Вот что пишет Асканио Кондиви об отношениях Микеланджело и Виттории:
«Особенно велика была любовь, которую он питал к маркизе ди Пескара, влюбившись в ее божественный дух и получив от нее безумную ответную любовь. До сих пор хранит он множество ее писем, исполненных самого чистого и сладчайшего чувства <…> Сам он написал для нее множество сонетов, талантливых и исполненных сладостной тоски. Много раз покидала она Витербо и другие места, куда ездила для развлечения или чтобы провести лето, и приезжала в Рим только ради того, чтобы повидать Микеланджело» 206.
Можно верить Кондиви, а можно и не верить. В любом случае, он выпустил в свет биографию Микеланджело еще при его жизни, и многие уверяют, что сам великий творец наставлял его в этом труде, а это значит, что в нем написано лишь то, что нужно было пожилому гению.
Любовь особого порядка
Любил ли он Витторию Колонна? По-своему – конечно. Но это не была любовь в том смысле, в каком ее понимает подавляющее большинство людей. Любовь Микеланджело к этой женщине была особого порядка.
Известно, что после смерти мужа она стала едва ли не самой знаменитой итальянской поэтессой эпохи Возрождения. Они с Микеланджело целое десятилетие регулярно общались друг с другом, обмениваясь стихотворными текстами и философскими размышлениями, и при этом ее мысли о бренности мирской жизни находили горячий отклик в измученной душе Микеланджело.

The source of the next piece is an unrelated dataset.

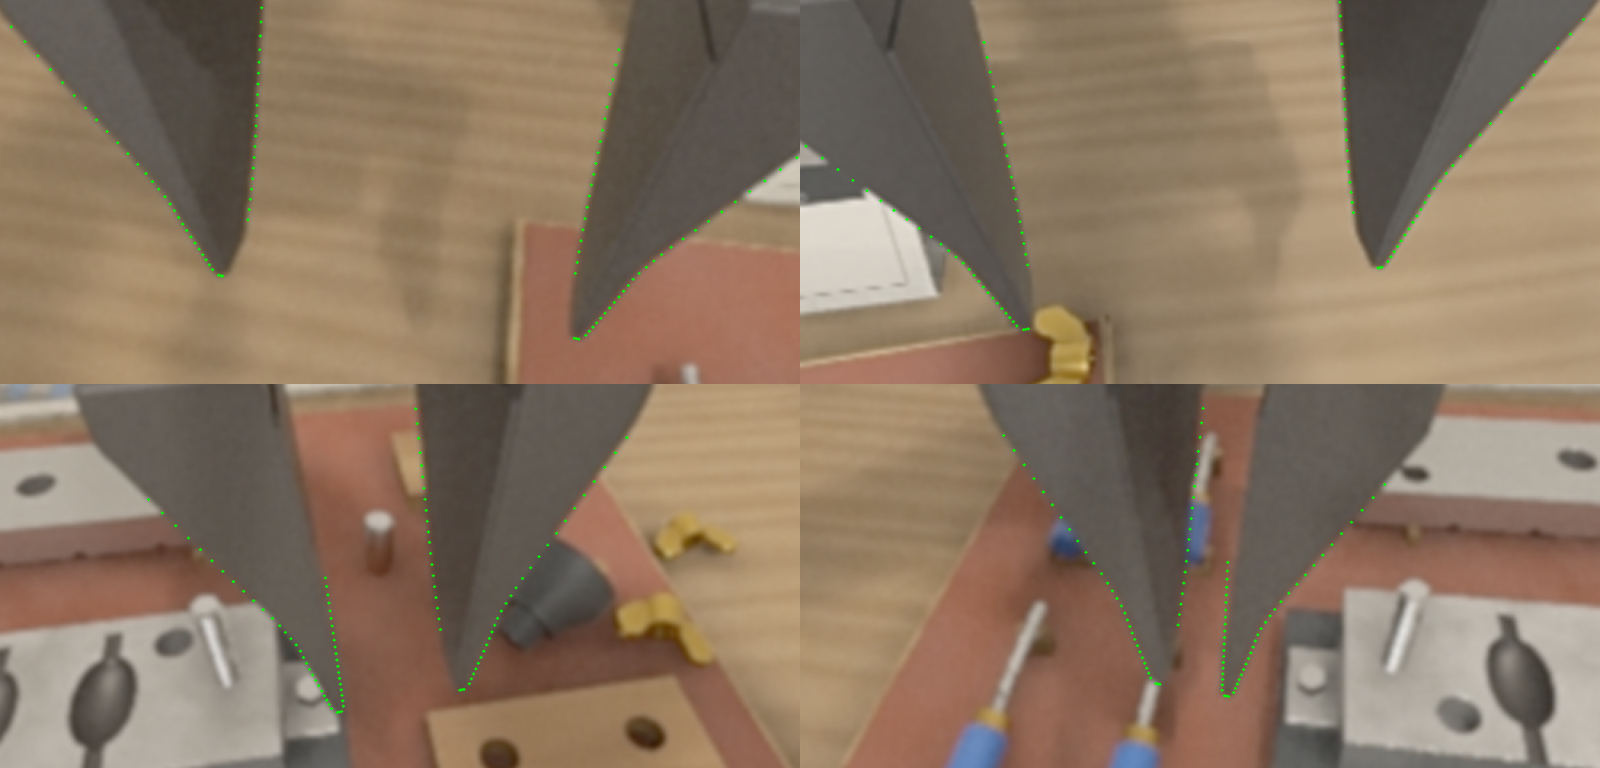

Есть известная мудрость о том, что любовь – это единство трех влечений: влечения ума, влечения сердца и влечения того, что ниже пояса. Само по себе влечение ума – это уважение, влечение сердца – это дружба, а третье влечение имеет прямое отношение к тому, что принято называть сексом. Так вот, если рассматривать отношения Микеланджело с Витторией Колонна, то в них, без сомнения, имели место два первых влечения, но напрочь отсутствовало третье. Следовательно, любовью эти отношения назвать никак нельзя.
Жизнь Микеланджело никогда не была согрета женской лаской. В этом смысле он женщин не знал, он их боялся и старался избегать. Однажды один священник выразил сожаление по поводу того, что Микеланджело так и не женился и у него нет детей, на что художник ответил: «И без женщин достаточно терзаний доставило мне искусство, а детьми моими будут произведения, которые я оставлю после себя» 207.
Эти слова наглядно иллюстрируют мысль о том, что, как бы ни говорил Зигмунд Фрейд, у Микеланджело не было никакой врожденной предрасположенности к бисексуальности.
По определению Асканио Кондиви, то, что было между ними, – это «чистая любовь, целомудренная, платоническая и идеальная, как та, что испытывал Данте к своей Беатриче» 208.
А вот Риктор Нортон, один из исследователей интимной жизни Микеланджело, определяет их отношения так:
«Он возвел ее на пьедестал, но вряд ли его любовь к ней можно назвать гетеросексуальной: он звал ее «мужчина в женщине» (un иото in una donna). Его стихи к ней <…> подчас трудно отличить от сонетов к юноше Томмазо деи Кавальери, к тому же известно, что Микеланджело сам подчас заменял обращение «синьор» на «синьора» перед тем, как пустить свои стихи в народ» 209.
Она сама определяла чувство, объединявшее их, как дружбу и вернейшую привязанность.
Биограф Микеланджело Марсель Брион совершенно справедливо называет его отношения с Витторией Колонна «душевной дружбой» 210.